355
submitted 1 year ago by MicroWave@lemmy.world to c/world@lemmy.world

Even China's population of 1.4 billion would not be enough to fill all the empty apartments littered across the country, a former official said on Saturday, in a rare public critique of the country's crisis-hit property market.

China's property sector, once the pillar of the economy, has slumped since 2021 when real estate giant China Evergrande Group (3333.HK) defaulted on its debt obligations following a clampdown on new borrowing.

Big-name developers such as Country Garden Holdings (2007.HK) continue to teeter close to default even to this day, keeping home-buyer sentiment depressed.

As of the end of August, the combined floor area of unsold homes stood at 648 million square metres (7 billion square feet), the latest data from the National Bureau of Statistics (NBS) show.

That would be equal to 7.2 million homes, according to Reuters calculations, based on the average home size of 90 square metres.

top 50 comments
sorted by: hot top controversial new old
[-] DragonTypeWyvern@literature.cafe 132 points 1 year ago

I find it interesting that everyone is calling this bad management when it's indicating one thing above all:

Productivity has well exceeded the requirements of the population.

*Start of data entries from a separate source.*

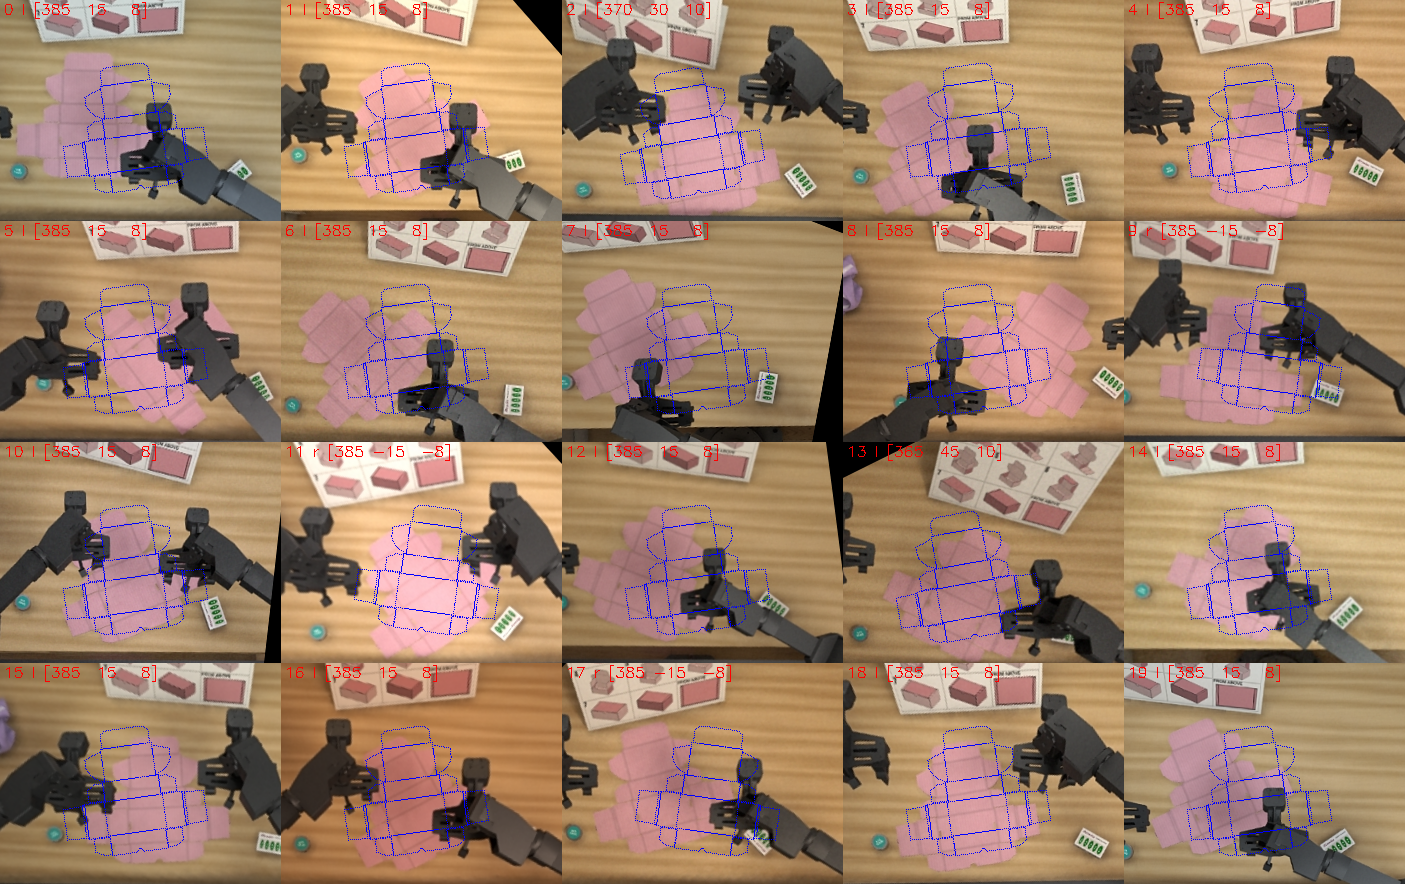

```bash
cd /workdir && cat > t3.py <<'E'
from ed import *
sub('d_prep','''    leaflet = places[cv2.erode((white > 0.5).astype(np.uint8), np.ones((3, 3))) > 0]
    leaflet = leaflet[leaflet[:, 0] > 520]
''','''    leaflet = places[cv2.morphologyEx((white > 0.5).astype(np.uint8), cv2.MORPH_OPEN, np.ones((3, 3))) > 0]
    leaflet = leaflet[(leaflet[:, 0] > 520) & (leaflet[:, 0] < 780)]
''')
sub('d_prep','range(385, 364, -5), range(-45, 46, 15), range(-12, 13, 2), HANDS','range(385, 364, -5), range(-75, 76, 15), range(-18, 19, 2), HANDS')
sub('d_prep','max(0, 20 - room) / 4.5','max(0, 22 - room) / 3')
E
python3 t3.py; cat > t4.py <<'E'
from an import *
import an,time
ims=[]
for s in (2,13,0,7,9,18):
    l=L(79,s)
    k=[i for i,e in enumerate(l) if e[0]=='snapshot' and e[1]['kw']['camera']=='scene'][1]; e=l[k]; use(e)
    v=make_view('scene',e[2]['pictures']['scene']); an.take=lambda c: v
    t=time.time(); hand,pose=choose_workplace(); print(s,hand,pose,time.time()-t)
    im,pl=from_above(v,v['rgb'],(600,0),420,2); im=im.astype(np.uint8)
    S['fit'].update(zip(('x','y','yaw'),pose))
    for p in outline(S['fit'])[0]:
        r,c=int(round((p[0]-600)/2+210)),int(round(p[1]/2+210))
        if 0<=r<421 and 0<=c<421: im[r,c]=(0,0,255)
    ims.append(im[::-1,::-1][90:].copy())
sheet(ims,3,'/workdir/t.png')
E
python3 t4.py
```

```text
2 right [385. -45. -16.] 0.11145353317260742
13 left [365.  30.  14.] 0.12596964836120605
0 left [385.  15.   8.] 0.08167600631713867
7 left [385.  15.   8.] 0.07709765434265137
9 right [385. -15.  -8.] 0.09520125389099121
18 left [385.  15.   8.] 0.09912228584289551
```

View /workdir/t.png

People simply don't need to work that hard anymore, but all industrialized societies, even would-be socialists, simply can't stand the idea of letting the working class have leisure time.

[-] somethingsnappy@lemmy.world 36 points 1 year ago

UBI and robust social safety nets should have started with the industrial revolution. Every time a machine, computer, or now robots, UBI should have increased and been given to more people.

[-] Aceticon@lemmy.world 15 points 1 year ago

I look at my own country of Portugal with a massive realestate prices bubble were more than half the youths only leave their parent's home after they're 30, more than 50% of recent graduates emigrating when they get their degrees and schools in certain areas lacking teachers because houses there are too expensive for a teacher salary, and think that maybe what China has there is actually good thing, not a bad thing.

Yeah, sure, "investors" are suffering, but why should the other 99% of people care?!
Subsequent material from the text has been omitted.